Dedim ve önüme döndüm.Tedirginliğimi belli etmemek icin uğraştım. Umarım ki öylede olmuştur. isaac giderse şu pörtlek göz (Navi yi kastetti) yanıma gelir değil mi? Ama ya gelmezse geceyi dışarıda mı geçirecegim? Asıl sorun sabah beni odamda bulamadıklarında olucak. Şu gücümü de kullanabilirmiyim bilmiyorum.Hahh… cidden neden hersey üst üste geliyor.
“İsterseniz bende kalabilirsiniz. Sizi burda bırakamam.”
Dedi ciddiyetle.
“Ne? Ama…”
Ona döndüm ama yüzüne bakamadım. Şuan gerçekten çaresizim. Ahh navii.. Bir kezde vaktinde ortaya çıksan..
“Sadece bu gecelik sana rahatsızlık vereceğim.”
Dedim utana sıkıla. Eminin yüzüm şuan kıpkırmızıdır.
“Rahatsızlık vermeyeceğinizden emin olabilirsiniz, leydi isabella.”
Yüzünde küstah bir gülümseme belirdi. Ve bana doğru elini uzattı .Eline baktım. Gerçek annem isaac gibi bir adamla aynı odada bir gece geçireceğimi bilseydi ‘seni ırıspıııı’ diye bacaklarımı kırar ve var gücüyle terlikle kafama kafama vururdu. Aynı anda da evi dört dönerdik.Özür dilerim anneee. Namusumu koruduğumdan emin olacağım. Kararlı bir ifadeyle isaacın elini tuttum.
***
İsaac ın odasındaydık.
“Yatakta siz yatın . Ben yerde yatarım.”
Dedi ve yere uzandi. Bana verdigi ceketi üzerine örttü.Bende yatağın kenarına oturdum. Dışarısı soğukken yer nasıl soğuk olmasın. Üşümekten uyuyamaz bile.Ama sadece bir tane yatak var. İsaac ın sırtı bana dönüktü. Yavaşça sabahlığımı çıkardım ve yatağa uzandım. Örtüyü de üstüme çektim. Bakışlarım isaac ın sırtında kaldı.Çaktırmasada hafiften titrediğini gördüm. Ahh! Yapma ama.. bütün bu durum onu yatağa çağırmam için çırpınıyor gibi.ühü ühü…Ayrıca vicdanım sızlıyor. Benden çıksında zaten kabul etmez değil mi ?
“Iı…isaac istersen yanı-”
Daha sözümü bitiremeden isaac aniden kalktı ve yatağın diğer tarafına uzandı.Yüzü sırtıma dönüktü.
“Israr ettiğiniz için teşekkürler Leydi isabella. Yer gerçekten soğuktu.”

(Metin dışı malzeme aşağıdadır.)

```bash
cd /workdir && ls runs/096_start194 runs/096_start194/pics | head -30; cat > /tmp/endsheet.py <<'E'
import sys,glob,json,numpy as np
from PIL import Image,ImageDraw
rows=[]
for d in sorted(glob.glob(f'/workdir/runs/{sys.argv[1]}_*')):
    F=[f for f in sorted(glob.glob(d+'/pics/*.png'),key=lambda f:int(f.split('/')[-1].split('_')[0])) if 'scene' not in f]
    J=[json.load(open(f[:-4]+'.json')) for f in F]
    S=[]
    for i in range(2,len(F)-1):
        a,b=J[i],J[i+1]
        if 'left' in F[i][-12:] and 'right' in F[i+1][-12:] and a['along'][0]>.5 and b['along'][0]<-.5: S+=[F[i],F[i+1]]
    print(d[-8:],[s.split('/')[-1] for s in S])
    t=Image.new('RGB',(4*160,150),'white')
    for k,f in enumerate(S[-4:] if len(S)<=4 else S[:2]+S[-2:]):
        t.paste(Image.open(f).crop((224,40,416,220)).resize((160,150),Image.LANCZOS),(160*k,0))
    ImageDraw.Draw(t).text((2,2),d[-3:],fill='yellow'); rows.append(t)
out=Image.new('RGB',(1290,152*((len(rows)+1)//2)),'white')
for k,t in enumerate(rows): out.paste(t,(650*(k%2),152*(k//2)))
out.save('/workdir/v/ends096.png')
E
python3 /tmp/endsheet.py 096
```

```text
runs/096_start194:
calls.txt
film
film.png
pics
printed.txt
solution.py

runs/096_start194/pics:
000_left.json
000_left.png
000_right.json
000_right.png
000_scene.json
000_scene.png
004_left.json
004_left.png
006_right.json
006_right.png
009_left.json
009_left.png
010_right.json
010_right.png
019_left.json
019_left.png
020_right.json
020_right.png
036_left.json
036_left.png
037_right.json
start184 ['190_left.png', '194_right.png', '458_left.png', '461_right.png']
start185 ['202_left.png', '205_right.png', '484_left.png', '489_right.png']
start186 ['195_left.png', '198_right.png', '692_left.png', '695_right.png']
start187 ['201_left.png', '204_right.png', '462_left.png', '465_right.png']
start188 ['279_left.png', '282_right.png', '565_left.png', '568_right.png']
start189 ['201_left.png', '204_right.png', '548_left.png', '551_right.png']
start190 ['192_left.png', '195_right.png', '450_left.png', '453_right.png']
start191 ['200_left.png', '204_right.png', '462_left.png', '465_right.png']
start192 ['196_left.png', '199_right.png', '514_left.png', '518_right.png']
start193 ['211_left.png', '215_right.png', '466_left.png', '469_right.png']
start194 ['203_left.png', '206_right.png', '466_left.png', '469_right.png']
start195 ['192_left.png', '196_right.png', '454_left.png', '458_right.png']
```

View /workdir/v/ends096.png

Örtünün içine sokuldu. Ben şaşkınlıktan diyecek bir şey bulamadım. Hatta kalakaldım. Yatak zaten tek kişilik ve küçük. Her verdiği nefesi ensemde hissedebiliyordum. Dişlerimi sıktım. En azından lütfen hızlanan kalbimi duyma! Lütfen…Belkide hiç teklif etmemeliydim. Ama bu durumda daha az vicdan azabı duyuyorum. Tekrardan ve tekrardan üzgünüm anne. Şuan gerçekten kader kurbanıyım. Eger uyursam bu garip durumdan çabuk kurtulurum. Hadi uyu meyra uyuu…
**
Sanırım aradan bir saat geçti ve hala uyuyamadım. Pes dedirten şey ise isaac ın uyuması. O imalar, bıyık altından gülüşler hep yalan mıydı? Hayır bir şey beklediğimden değil yani sadece kadınlık gururum incindi. Yahu genç bir kızla dipdibe aynı yataktasın bu nasıl bir rahatlık?!

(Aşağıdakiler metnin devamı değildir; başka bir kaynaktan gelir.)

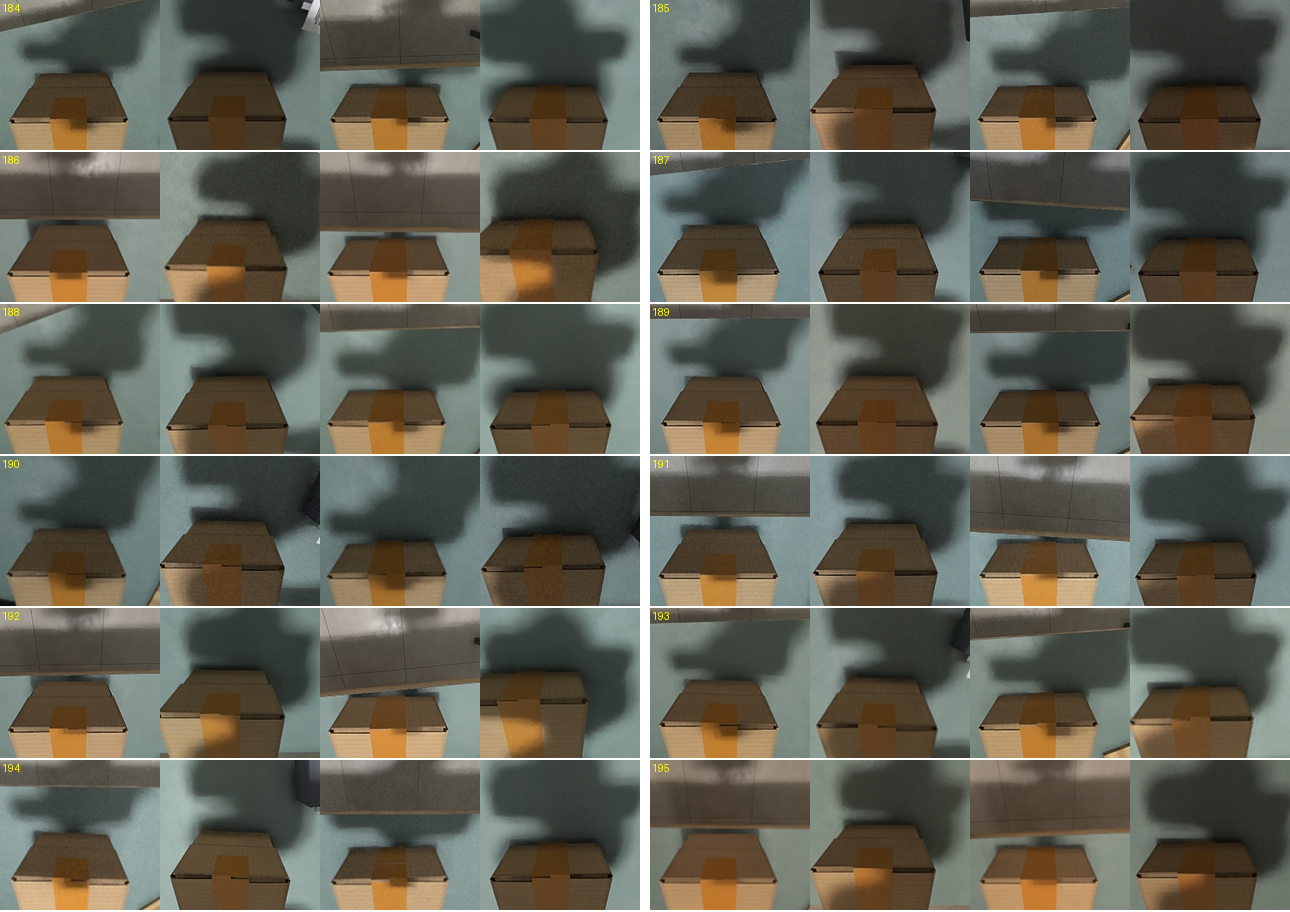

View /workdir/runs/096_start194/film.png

Burda normal bir şey mi?Aman neyse beni ilgilendirmiyor zaten. Yalnız hep aynı tarafa yatmaktan omuzum kırıldı.Zorlada olsa diğer tarafıma dönmeyi başardım. Artık isaac la yüzyüzeydim. Mum isigyinda bile yakışıklı görünüyordu. Gözleri kapalıyken masum bir ifadesi vardı. Ki normalde asla öyle bir ifadesi yok. Bir tutam gri dalgalı saçı yüzüne düşmüştü. Beni bile rahatsız ettiyse onu hele hele rahatsiz eder. Bu ifadeyi bozmasını istemedim. Bu düşünce beni harekete geçirdi.Elimle yavaşca isaac ın saçını geri ittim.
“Ah!..”
Birden elimi sıkıca tuttu.Parlak menekşe gözleriyle bana bakıyordu.Uyumuyor muydu?